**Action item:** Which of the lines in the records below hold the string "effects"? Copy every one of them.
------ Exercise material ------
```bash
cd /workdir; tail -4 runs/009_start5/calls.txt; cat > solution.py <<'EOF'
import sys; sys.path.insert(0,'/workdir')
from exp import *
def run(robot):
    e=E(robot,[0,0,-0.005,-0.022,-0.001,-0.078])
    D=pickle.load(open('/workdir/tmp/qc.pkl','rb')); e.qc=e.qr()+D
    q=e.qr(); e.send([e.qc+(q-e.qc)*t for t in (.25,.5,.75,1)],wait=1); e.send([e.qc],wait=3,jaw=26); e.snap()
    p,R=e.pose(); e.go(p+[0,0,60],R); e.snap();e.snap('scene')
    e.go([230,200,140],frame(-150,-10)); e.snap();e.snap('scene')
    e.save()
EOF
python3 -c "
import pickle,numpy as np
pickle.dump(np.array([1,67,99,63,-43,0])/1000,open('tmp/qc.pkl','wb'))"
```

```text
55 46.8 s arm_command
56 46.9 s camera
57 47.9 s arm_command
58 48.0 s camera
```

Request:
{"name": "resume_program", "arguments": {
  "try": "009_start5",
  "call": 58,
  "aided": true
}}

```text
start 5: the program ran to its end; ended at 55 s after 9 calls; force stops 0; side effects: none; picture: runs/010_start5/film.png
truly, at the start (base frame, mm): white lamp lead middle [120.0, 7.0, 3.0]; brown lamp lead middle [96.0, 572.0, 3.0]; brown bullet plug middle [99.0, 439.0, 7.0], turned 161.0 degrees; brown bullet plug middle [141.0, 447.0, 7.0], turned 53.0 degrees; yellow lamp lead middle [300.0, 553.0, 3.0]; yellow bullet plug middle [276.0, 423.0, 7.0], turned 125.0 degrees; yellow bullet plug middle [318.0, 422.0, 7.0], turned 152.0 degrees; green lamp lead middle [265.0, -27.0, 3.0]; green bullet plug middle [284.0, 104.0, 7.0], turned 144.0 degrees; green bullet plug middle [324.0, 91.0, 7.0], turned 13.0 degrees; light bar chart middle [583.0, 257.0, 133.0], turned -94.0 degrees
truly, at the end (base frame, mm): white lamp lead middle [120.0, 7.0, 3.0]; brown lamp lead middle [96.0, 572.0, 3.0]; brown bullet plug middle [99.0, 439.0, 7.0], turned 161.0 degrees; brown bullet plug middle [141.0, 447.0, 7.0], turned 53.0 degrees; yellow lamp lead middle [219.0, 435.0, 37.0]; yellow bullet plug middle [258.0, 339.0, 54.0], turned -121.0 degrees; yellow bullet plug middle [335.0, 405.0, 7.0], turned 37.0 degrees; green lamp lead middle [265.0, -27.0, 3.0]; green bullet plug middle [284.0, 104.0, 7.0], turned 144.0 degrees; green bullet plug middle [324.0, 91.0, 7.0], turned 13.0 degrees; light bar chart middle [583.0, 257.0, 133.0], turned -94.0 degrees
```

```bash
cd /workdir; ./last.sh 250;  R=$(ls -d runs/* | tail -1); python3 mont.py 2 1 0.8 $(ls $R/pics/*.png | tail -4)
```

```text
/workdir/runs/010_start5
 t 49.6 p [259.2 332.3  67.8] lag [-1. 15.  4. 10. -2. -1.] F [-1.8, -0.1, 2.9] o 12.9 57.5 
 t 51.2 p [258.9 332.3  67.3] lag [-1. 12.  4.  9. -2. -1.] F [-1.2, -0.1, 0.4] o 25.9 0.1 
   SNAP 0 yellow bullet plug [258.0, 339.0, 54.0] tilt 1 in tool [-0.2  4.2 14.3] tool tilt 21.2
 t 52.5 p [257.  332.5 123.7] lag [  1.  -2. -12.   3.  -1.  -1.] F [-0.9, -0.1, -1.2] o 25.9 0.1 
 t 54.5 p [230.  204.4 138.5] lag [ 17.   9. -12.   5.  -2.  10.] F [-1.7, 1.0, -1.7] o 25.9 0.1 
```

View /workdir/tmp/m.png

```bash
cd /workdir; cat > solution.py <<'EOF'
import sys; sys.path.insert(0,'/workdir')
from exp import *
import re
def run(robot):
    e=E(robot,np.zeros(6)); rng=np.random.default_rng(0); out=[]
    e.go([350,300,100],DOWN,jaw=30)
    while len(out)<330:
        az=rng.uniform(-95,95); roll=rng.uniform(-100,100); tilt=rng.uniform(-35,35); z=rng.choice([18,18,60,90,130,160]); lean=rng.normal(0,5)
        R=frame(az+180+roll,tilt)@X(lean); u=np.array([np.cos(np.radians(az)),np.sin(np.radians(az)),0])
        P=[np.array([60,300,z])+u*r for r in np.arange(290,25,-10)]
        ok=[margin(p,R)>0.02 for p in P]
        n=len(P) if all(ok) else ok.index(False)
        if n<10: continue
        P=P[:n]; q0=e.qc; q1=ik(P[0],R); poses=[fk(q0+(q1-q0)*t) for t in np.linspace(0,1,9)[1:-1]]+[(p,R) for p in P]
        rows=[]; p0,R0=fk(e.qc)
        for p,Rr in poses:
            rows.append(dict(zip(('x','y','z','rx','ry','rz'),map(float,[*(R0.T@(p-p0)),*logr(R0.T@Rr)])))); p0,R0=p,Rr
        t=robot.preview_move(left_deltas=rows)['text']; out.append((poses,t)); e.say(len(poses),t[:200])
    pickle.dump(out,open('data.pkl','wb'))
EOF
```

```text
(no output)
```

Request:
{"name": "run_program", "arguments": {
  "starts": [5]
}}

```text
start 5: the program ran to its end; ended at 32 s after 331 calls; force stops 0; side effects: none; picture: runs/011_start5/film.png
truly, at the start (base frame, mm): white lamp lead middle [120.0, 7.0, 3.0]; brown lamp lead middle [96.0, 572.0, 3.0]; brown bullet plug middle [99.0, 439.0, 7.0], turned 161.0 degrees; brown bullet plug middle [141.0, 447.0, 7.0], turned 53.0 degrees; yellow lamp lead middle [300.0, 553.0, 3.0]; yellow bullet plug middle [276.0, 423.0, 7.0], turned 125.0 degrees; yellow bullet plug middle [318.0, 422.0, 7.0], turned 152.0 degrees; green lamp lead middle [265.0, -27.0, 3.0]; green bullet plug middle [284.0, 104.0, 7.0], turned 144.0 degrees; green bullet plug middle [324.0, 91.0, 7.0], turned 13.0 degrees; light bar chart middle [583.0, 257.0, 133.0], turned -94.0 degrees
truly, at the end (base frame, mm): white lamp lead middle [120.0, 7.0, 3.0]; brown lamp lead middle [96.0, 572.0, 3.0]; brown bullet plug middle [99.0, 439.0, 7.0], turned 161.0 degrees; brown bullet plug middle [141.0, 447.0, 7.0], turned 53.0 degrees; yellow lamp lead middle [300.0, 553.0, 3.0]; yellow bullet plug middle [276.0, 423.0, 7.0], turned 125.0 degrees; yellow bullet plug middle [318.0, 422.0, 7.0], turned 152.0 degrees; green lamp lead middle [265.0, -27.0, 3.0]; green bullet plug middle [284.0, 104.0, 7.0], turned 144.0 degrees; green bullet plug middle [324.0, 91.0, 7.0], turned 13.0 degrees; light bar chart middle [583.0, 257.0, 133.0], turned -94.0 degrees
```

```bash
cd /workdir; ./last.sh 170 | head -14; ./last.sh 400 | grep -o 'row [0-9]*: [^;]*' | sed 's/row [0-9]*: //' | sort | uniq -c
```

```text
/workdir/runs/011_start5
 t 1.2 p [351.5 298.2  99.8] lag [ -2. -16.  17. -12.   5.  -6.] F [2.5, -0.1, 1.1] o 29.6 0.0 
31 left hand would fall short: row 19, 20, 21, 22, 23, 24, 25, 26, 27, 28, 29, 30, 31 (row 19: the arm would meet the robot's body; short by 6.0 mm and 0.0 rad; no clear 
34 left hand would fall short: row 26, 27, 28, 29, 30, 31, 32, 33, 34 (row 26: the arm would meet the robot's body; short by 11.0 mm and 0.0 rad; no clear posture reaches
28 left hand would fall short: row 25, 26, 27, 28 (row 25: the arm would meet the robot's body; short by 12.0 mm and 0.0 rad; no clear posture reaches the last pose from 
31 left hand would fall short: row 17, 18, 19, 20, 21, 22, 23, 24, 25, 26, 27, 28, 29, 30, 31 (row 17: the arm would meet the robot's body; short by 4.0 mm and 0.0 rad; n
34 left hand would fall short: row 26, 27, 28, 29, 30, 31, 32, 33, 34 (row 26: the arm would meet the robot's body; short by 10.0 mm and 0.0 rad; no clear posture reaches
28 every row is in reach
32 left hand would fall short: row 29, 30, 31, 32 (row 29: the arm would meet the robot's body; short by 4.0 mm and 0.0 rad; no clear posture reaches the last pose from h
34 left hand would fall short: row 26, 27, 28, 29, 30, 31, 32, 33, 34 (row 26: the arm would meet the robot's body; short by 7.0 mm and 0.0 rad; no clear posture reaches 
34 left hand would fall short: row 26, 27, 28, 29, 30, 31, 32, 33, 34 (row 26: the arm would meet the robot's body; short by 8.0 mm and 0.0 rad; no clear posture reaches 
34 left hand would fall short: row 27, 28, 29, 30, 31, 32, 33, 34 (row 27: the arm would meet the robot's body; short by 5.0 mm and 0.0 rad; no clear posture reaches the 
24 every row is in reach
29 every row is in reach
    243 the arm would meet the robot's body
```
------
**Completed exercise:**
start 5: the program ran to its end; ended at 55 s after 9 calls; force stops 0; side effects: none; picture: runs/010_start5/film.png
start 5: the program ran to its end; ended at 32 s after 331 calls; force stops 0; side effects: none; picture: runs/011_start5/film.png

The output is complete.